MCFARLAND: Look, it's a brilliant foreign policy choice. Why? For three reasons.
One, you know, the biggest problem America faces, the biggest national security problem we face, according to the former Chairman of the Joint Chiefs of Staff is the economy. If we don't fix the economy, foreign policy is collateral damage. So first fix the economy. And people forget that my boss, Reagan, in the first Reagan term, Reagan fixed the economy. He didn't take down the Soviet Union until the second term. So first, fix the economy.
The second thing is, America's immediate problem in foreign policy is Israel and Iran. Now, the United States and Israel have to see eye to eye on how to deal with Iran. If they don't see eye to eye, than Israel could be tempted to go off on its own, start a war with Iran that they can't finish that we have to finish. The closest relationship is between Romney and Netanyahu. They've known each other for forty years. They are on the same page. They may not always agree, but they're on the same page. And, you know John, as far as who's the foreign minister of Kazakhstan, what Romney can do is appoint a blue ribbon committee of wise men. Get Henry Kissinger, who opened China, did the first Middle East negotiations. Get George Schultz, ended the Cold War. Get Jim Baker, won the first Iraq war. Have them be a wise men committee to vet whoever the foreign policy picks are for the Cabinet. So, no, this is a great foreign policy choice, because it shows that America can solve it's problems and we're back.

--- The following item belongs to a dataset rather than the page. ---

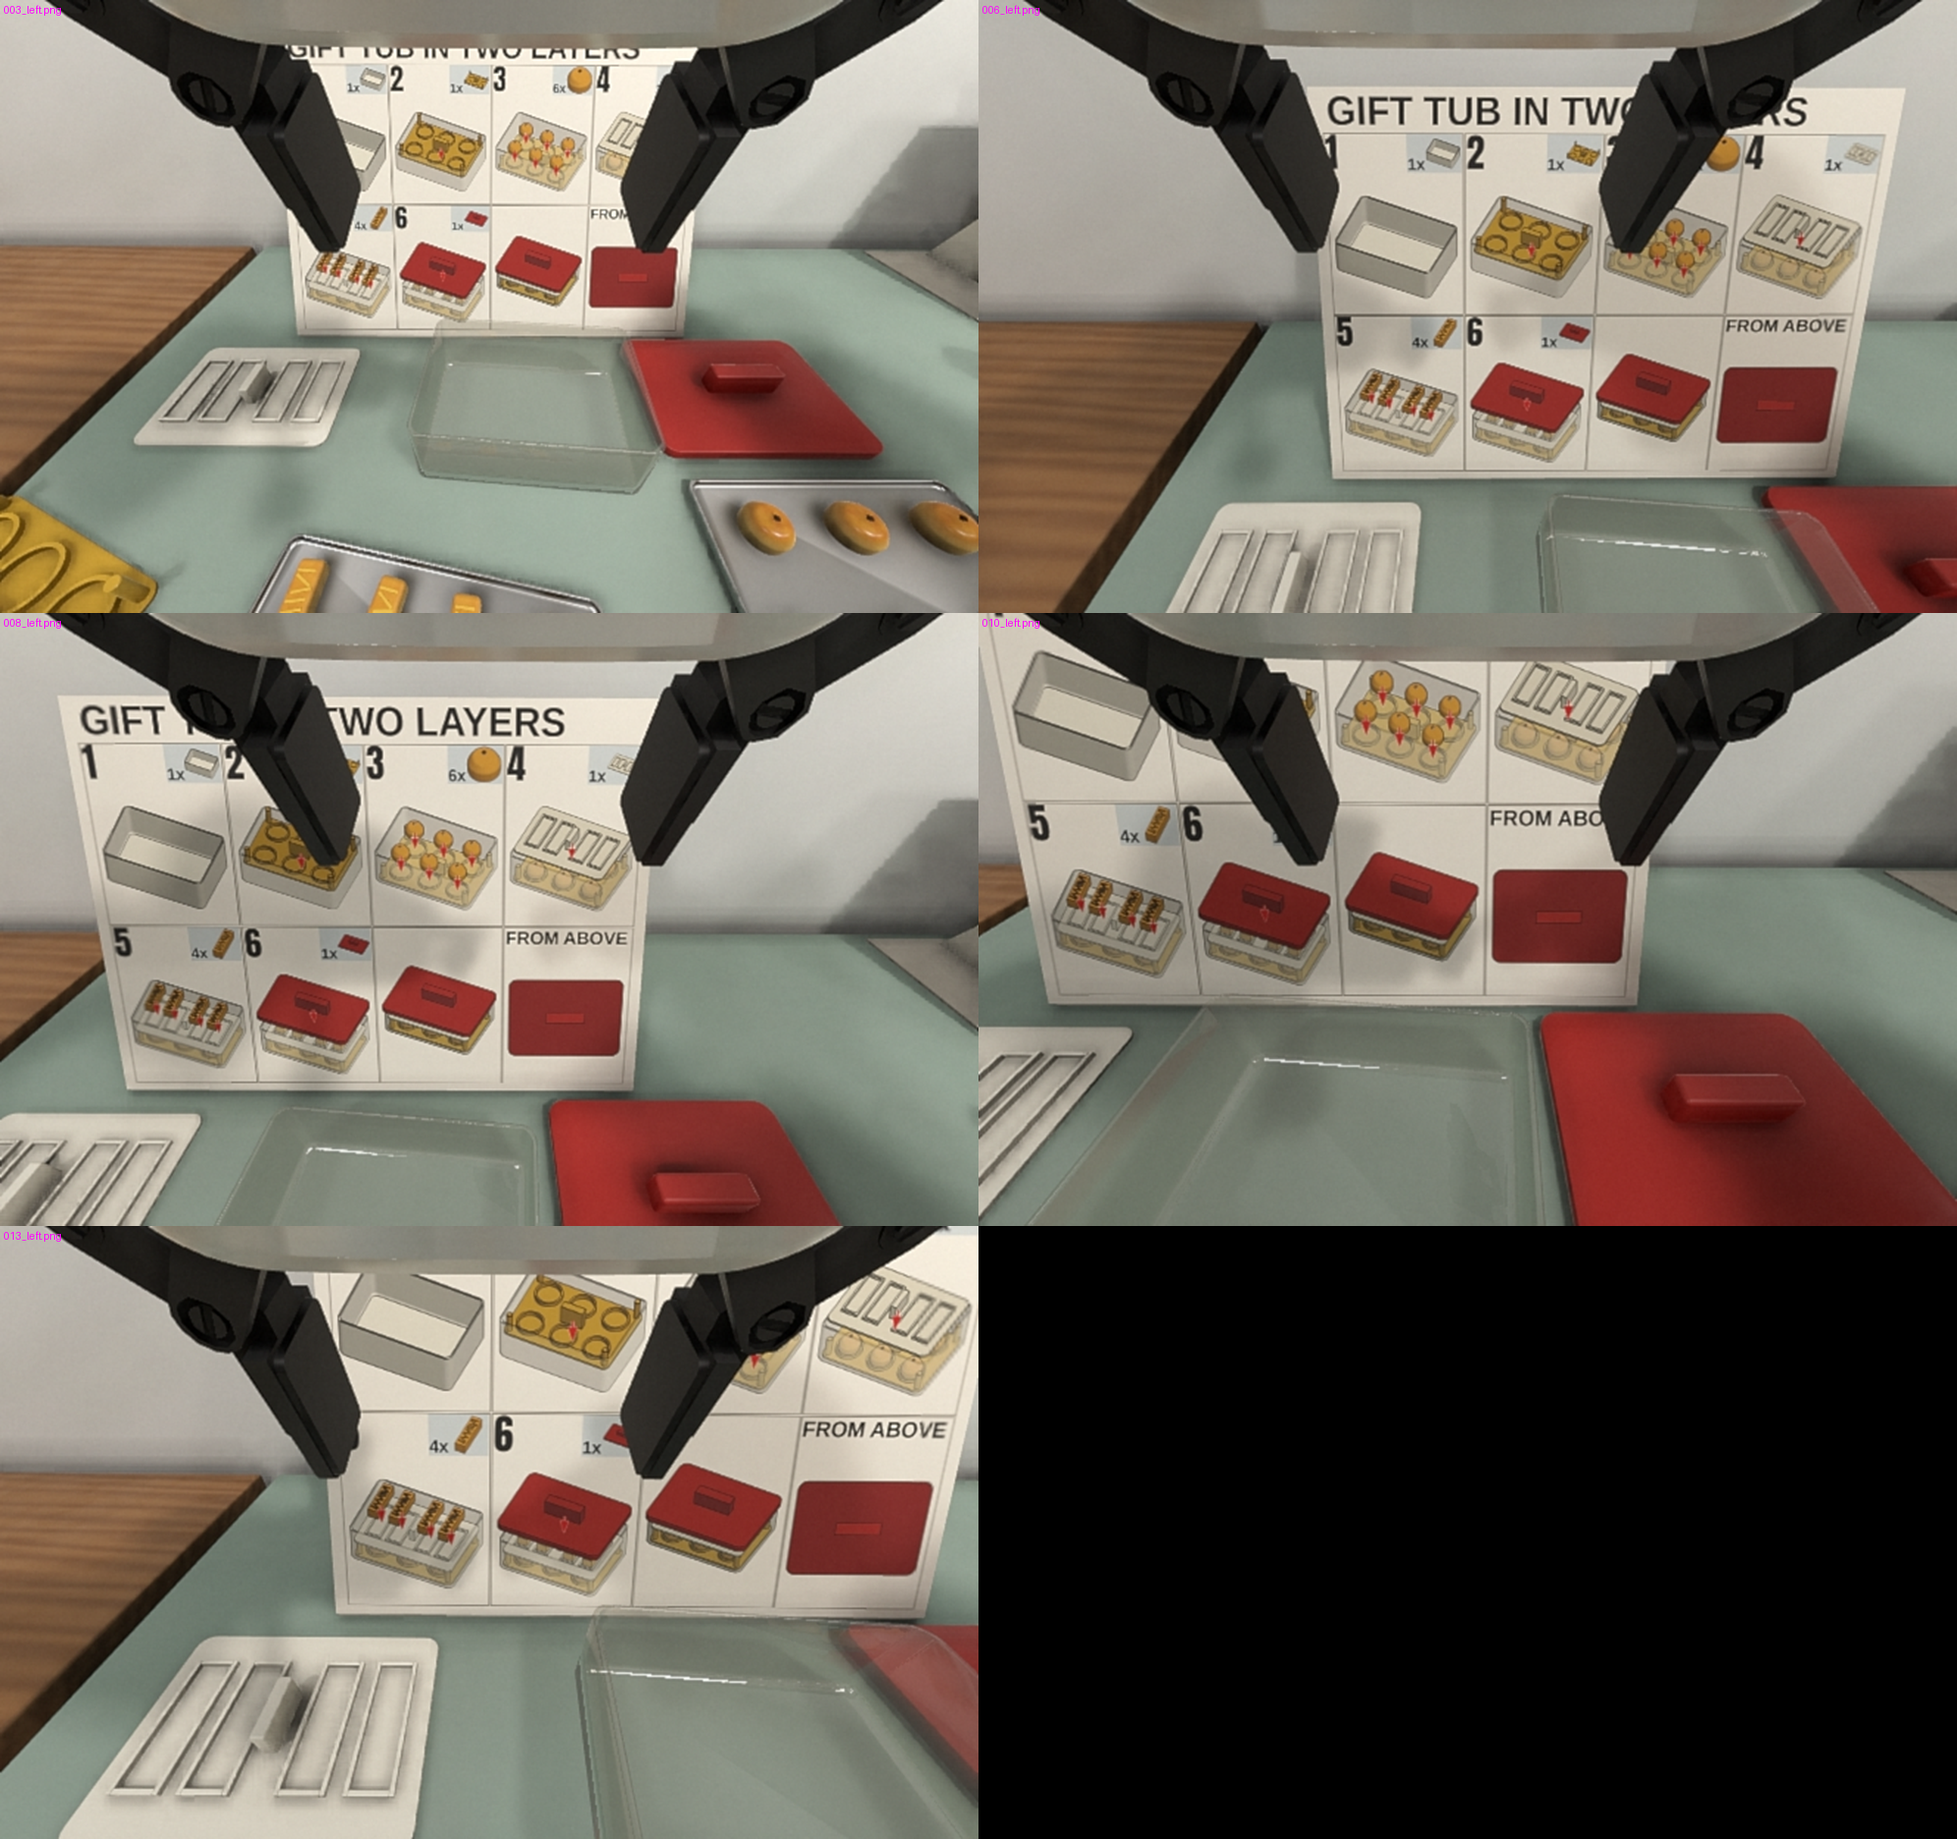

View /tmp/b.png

ROBERTS: Quick answer if I could ask you for it KT, this idea of American exceptionalism as well, in a talk before the Council on Foreign Relations, Paul Ryan said ?Obama (the President) doesn't think America is an exceptional nation. It's a shame he doesn't believe in American exceptionalism.? Is this idea of America being bigger than everybody else and stronger than everybody else really play into our national security going forward?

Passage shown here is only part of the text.